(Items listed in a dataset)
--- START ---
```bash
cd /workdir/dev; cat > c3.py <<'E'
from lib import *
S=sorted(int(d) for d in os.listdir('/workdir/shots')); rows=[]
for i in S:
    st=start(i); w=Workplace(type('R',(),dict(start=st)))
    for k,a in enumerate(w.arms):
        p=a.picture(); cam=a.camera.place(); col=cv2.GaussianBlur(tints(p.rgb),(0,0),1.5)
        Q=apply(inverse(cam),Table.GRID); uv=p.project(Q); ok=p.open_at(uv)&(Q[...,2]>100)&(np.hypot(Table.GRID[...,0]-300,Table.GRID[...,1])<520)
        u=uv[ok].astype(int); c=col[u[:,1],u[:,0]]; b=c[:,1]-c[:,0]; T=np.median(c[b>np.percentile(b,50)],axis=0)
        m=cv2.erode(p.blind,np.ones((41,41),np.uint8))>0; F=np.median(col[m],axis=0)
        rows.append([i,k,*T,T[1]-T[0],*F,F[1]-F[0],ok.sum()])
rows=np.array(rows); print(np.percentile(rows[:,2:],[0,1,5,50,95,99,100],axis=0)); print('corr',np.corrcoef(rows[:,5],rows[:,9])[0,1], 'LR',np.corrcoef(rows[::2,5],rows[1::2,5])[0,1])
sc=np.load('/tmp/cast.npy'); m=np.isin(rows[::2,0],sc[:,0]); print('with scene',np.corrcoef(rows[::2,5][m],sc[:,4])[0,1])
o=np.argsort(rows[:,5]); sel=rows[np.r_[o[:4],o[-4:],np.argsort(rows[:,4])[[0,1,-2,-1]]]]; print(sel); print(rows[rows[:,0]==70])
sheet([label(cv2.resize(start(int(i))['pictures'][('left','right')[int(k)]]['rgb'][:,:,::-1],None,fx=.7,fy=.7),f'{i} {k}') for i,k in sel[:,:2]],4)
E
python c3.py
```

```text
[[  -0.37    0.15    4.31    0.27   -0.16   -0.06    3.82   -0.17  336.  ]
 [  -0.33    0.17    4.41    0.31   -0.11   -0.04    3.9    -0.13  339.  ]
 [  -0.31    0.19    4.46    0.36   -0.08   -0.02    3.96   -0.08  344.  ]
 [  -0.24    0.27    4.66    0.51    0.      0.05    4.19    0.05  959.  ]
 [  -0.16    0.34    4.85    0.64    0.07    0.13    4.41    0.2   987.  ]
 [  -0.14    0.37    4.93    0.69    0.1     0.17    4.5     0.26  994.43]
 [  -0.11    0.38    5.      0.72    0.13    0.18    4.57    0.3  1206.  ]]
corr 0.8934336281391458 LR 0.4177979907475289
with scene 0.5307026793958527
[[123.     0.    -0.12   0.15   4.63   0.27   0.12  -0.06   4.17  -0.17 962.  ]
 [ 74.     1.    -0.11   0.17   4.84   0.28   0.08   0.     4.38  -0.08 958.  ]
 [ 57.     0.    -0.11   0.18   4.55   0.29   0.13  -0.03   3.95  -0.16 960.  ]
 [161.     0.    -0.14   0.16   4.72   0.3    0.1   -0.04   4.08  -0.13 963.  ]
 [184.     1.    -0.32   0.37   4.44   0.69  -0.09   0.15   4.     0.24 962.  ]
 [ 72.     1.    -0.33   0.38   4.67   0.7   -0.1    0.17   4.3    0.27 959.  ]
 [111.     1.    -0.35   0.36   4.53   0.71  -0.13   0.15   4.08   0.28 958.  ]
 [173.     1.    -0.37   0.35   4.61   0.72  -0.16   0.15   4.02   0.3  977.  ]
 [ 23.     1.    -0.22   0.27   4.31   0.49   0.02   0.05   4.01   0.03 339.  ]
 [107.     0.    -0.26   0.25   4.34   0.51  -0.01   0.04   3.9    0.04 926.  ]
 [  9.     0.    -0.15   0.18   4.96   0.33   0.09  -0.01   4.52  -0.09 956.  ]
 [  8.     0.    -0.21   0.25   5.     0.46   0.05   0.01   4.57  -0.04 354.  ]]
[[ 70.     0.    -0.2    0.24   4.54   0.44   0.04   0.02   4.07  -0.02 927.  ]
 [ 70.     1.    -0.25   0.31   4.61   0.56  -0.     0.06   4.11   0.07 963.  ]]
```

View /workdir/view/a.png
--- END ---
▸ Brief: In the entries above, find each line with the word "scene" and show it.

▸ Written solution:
sc=np.load('/tmp/cast.npy'); m=np.isin(rows[::2,0],sc[:,0]); print('with scene',np.corrcoef(rows[::2,5][m],sc[:,4])[0,1])
with scene 0.5307026793958527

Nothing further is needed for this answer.